但是,必须指出的是,尽管泡沫金属具有优异的吸能特性,但其制备工艺复杂,尤其是其金属骨架刚度和强度均较低,严重限制了其在结构承载方面的应用.相关的理论研究很多,较有代表性的是Chen等[61]建立了基于孔结构的细观力学模型和三维超级胞元模型,准确预测了制备过程中产生的6类孔结构缺陷(胞壁弯曲度、非均匀胞壁厚度、胞元尺寸变量、胞壁裂纹、胞壁偏差以及胞元缺失)对泡沫金属多轴屈服行为的影响,发现在静水压力下孔结构缺陷的存在促使孔壁的变形机制从拉压向弯曲转化,即孔结构胞壁在力学上属于弯曲主导型结构[62].该研究一方面揭示了孔结构无序的泡沫材料承载能力有限,但可发挥其吸能、散热、吸声等特性,另一方面推动了国内外多孔材料研究向有序的高强度点阵金属(lattice metal)和点阵金属复合结构的研发进程.
第二代多孔金属是优异的结构承载材料,其孔形貌呈有序分布状态,包括三维点阵金属材料[63]以及目前已得到广泛应用的蜂窝[64]、波纹结构材料[65],其胞壁在力学上属于拉伸主导型结构,无论刚度和强度均较第一代多孔金属(即泡沫金属)大幅度提高.Tian等[66]以及Liu等[67,68,69]就学术界所关注的点阵金属材料的细观力学建模和孔结构优化进行了一系列探索.Wadley[70]总结了点阵金属的典型胞元结构、制备技术以及多功能应用,Lu等[63]和张钱城等[71]则系统整理并发展了点阵金属的力学性能强化方法,包括拓扑结构调整、梗的中空化强化、加工硬化强化、复合结构强化等,据此发现并成功制备了力学性能较金字塔构型更为优越的X-型点阵构型[72,73],随后将加工硬化强化方法应用于不同构型点阵金属结构的加工[74,75],并发现点阵金属复合陶瓷结构具有优异的抗侵彻性能[76].由于点阵金属较泡沫金属具有更佳的力学性能,近年来将点阵金属结构应用于抗冲击和爆炸防护的理论和实验研究受到广泛关注,涉及的结构有Y型结构[77,78],波纹结构[65,79,80,81]及其多层结构[82],三角形蜂窝结构[83],四方蜂窝结构[64,84],金字塔结构[85,86]等.

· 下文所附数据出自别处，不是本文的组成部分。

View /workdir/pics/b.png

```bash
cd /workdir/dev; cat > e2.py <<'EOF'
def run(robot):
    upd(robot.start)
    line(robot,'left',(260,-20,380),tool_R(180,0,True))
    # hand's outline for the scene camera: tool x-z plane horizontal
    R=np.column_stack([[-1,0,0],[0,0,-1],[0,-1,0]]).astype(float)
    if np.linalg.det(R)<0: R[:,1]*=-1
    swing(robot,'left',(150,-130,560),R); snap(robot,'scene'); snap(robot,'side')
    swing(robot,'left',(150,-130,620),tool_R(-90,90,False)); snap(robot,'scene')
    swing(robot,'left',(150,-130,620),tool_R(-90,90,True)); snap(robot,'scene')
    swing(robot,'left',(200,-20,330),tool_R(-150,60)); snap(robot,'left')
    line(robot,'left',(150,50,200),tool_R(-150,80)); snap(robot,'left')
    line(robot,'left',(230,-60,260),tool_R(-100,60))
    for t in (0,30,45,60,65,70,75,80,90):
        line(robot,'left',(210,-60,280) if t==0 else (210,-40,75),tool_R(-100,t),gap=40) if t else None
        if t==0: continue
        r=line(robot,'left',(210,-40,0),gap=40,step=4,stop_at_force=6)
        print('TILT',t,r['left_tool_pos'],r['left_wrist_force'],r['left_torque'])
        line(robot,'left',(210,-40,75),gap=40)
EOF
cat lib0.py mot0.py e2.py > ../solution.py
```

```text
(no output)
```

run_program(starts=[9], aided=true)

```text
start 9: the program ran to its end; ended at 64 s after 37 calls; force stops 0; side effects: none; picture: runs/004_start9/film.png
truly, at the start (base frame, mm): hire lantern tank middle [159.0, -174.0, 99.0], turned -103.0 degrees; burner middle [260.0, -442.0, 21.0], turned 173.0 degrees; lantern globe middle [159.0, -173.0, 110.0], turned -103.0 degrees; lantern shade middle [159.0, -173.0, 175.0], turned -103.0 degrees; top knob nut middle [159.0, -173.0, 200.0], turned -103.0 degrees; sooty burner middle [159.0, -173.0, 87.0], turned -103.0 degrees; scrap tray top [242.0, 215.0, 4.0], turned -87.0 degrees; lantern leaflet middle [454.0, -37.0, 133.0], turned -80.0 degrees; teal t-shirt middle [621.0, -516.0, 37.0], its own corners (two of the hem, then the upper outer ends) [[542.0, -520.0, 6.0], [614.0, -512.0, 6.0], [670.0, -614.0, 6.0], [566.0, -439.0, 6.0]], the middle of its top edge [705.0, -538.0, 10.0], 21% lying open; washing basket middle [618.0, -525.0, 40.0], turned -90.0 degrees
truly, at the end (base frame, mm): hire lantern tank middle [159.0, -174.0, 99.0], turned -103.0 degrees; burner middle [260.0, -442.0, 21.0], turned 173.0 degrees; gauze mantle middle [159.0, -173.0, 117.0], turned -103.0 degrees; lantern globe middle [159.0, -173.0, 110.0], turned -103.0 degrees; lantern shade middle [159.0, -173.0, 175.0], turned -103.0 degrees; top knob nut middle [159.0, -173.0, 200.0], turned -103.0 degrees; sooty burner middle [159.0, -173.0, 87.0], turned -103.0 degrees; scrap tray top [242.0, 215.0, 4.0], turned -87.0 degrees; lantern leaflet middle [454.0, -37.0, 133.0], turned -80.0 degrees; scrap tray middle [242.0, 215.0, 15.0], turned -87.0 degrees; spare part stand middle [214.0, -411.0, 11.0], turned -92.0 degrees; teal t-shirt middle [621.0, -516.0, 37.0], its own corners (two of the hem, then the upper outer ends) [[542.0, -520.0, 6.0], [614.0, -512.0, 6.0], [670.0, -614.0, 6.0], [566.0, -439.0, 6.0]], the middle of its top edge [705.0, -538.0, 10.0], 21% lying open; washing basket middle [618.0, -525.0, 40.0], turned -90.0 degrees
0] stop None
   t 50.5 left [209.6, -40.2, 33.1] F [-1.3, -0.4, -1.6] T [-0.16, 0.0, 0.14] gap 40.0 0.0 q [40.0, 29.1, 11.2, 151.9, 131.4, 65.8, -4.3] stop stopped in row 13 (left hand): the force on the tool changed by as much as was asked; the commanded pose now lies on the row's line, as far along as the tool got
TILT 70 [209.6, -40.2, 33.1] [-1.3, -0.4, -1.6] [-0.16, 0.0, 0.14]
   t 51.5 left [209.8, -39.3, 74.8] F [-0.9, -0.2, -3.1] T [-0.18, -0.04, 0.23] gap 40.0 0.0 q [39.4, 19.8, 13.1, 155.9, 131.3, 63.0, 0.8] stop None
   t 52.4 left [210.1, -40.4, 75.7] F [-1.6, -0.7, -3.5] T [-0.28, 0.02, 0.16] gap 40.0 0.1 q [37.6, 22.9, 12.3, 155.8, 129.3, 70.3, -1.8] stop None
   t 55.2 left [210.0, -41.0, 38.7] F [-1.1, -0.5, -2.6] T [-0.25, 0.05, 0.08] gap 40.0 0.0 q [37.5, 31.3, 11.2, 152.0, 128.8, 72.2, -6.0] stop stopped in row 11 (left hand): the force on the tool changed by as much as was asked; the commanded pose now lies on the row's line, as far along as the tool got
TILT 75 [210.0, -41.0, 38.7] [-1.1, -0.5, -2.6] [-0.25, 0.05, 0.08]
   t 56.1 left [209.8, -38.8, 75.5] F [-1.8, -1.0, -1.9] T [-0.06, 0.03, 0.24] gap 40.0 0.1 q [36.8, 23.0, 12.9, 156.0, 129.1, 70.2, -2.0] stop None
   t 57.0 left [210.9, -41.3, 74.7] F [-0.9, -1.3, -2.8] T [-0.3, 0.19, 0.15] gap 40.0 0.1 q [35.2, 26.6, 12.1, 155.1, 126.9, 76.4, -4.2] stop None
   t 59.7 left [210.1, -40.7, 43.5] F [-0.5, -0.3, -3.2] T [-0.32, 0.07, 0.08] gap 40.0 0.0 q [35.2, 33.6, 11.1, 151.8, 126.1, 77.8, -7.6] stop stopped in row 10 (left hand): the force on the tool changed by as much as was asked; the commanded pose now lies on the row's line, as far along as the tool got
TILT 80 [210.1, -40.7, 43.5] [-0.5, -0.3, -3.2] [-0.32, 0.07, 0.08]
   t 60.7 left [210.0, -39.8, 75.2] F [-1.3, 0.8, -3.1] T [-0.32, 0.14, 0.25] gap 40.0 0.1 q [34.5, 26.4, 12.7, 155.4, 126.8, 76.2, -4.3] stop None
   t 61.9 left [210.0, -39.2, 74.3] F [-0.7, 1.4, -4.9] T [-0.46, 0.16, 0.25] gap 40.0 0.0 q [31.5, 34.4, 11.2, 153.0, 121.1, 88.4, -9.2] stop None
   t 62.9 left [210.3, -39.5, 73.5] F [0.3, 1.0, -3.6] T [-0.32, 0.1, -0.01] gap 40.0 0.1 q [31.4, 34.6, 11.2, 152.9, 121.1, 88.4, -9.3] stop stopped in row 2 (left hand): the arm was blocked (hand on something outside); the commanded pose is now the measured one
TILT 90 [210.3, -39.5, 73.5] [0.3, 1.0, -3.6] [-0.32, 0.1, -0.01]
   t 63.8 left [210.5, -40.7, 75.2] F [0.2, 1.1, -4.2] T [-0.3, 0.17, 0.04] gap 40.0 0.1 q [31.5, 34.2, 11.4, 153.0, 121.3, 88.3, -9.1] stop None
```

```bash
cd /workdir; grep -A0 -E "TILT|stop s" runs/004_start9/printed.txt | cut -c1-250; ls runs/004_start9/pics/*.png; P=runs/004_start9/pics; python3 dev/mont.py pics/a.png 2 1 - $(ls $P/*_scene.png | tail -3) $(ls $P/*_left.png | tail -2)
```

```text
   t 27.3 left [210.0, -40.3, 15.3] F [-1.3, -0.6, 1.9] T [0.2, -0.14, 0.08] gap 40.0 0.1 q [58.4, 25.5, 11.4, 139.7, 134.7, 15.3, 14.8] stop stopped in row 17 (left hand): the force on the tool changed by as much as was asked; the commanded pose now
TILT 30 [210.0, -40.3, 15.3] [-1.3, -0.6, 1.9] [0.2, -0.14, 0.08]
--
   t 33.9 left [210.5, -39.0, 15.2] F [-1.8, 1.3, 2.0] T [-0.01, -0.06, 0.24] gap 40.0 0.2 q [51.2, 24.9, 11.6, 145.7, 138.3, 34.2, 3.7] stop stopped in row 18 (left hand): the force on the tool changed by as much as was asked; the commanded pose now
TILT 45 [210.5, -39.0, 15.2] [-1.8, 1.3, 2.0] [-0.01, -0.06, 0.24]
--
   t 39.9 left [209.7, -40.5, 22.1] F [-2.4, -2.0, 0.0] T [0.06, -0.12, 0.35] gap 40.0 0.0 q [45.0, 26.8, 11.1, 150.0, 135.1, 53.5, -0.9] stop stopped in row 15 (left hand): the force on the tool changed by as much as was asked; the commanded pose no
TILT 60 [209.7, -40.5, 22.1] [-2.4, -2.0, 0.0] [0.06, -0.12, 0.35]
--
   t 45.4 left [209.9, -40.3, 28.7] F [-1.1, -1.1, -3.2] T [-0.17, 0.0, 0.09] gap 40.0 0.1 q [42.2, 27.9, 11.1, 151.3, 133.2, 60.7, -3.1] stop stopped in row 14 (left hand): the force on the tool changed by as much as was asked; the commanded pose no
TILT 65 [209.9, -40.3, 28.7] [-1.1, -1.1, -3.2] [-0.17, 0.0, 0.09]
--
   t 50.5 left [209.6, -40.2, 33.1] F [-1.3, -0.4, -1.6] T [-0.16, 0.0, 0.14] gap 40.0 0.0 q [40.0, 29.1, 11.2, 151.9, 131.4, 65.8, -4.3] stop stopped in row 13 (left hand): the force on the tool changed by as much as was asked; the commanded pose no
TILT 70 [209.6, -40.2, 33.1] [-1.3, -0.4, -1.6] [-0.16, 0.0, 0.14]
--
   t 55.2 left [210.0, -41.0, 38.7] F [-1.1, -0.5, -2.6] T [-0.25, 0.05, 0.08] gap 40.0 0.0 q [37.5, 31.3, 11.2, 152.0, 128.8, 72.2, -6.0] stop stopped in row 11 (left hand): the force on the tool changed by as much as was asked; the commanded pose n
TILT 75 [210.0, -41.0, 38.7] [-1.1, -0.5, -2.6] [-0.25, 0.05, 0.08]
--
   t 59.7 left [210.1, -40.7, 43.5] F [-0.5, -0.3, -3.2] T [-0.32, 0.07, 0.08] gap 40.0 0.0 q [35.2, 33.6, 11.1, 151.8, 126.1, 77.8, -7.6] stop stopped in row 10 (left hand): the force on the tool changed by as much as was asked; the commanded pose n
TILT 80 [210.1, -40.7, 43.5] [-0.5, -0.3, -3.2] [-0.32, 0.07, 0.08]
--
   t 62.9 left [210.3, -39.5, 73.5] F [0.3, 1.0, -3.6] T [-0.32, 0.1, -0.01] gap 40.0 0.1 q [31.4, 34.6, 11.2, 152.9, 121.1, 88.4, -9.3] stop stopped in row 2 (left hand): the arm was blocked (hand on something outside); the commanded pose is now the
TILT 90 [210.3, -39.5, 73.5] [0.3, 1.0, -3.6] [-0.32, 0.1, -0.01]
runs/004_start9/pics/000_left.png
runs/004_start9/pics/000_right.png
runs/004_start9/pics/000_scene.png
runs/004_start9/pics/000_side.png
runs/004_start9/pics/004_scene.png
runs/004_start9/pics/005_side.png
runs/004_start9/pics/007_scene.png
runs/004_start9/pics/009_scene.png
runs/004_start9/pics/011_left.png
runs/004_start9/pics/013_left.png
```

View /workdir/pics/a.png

虽然点阵金属材料的结构承载能力强,但是在压缩、剪切等载荷作用下,其孔结构往往在峰值应力水平时产生塑形屈曲,呈现应力迅速下降现象,故吸收能量的能力有限.针对该问题以及抗高当量爆炸防护的新需求,本文作者开发了新一代多孔金属复合结构.例如,将波纹金属结构与闭孔泡沫铝复合[87]带来新的破坏模式变化,从而发生力学性能质变,且其具有结构更紧凑、综合力学性能(尤其是能量吸收)更高的特点.基于这种新的复合机制,我们又开发了一系列具有自主知识产权的轻质复合结构,如波纹-蜂窝复合结构[88]、菱形点阵金属-泡沫铝复合结构[89]等,将该类新型材料应用于抗冲击和爆炸防护亦成为我们的研究重点.
4.2 防护结构设计
针对聚能装药型反车底雷的防护原则主要是尽可能减小射流和破片侵彻体的穿破甲效应,目前采取的具体措施包括增强车体底板、加装附加装甲等.对于爆破型反车底雷,防护原则主要是减弱空气冲击波及其爆炸产物对战车的伤害,可以通过能量吸收、能量致偏、尽可能远离爆炸源等措施来实现.Ramasamy等[11]总结了车辆地雷防护从第1代到第4代的发展历史,分析了罗得西亚战争(1972—1980)中2 212例地雷爆炸事件的伤亡数据[90],发现简单的车辆改进(V型结构、增加离地间隙、扩大车轴间距、增加车重、爆炸偏流装置等)对降低地雷爆炸引起的死亡率和受伤率有显著作用.
4.2.1 车底V型防护结构
为了提高车辆的防地雷攻击能力,可将其底板设计成V形或在底板下加装V形爆炸波致偏板[90,91].V形车底设计率先应用于南非的“水牛”和“卡斯皮”防地雷车上,随后被越来越多的现代防雷车辆采用,如德国“GeFaS”4×4装甲车、南非RG-31防地雷装甲车、澳大利亚“大毒蛇”轮式装甲车(4×4)等.V形车底结构可以有效地分散爆炸冲击能量,使部分爆炸冲击波从车辆侧下方泄出,而采用传统平板设计的底板在冲击波反射和凝聚下将产生高于初始压力许多倍的作用力[92].一般而言,同样质量的靶体,在地雷爆炸作用范围内的受力面积越大,其获得的动量就越大.有角度的凸板(如V形板)能够使膨胀的爆炸气体产物和土壤抛射物向两侧或四周偏离,故相对于平板或凹板可以在一定程度上削弱地雷爆炸对靶体的作用.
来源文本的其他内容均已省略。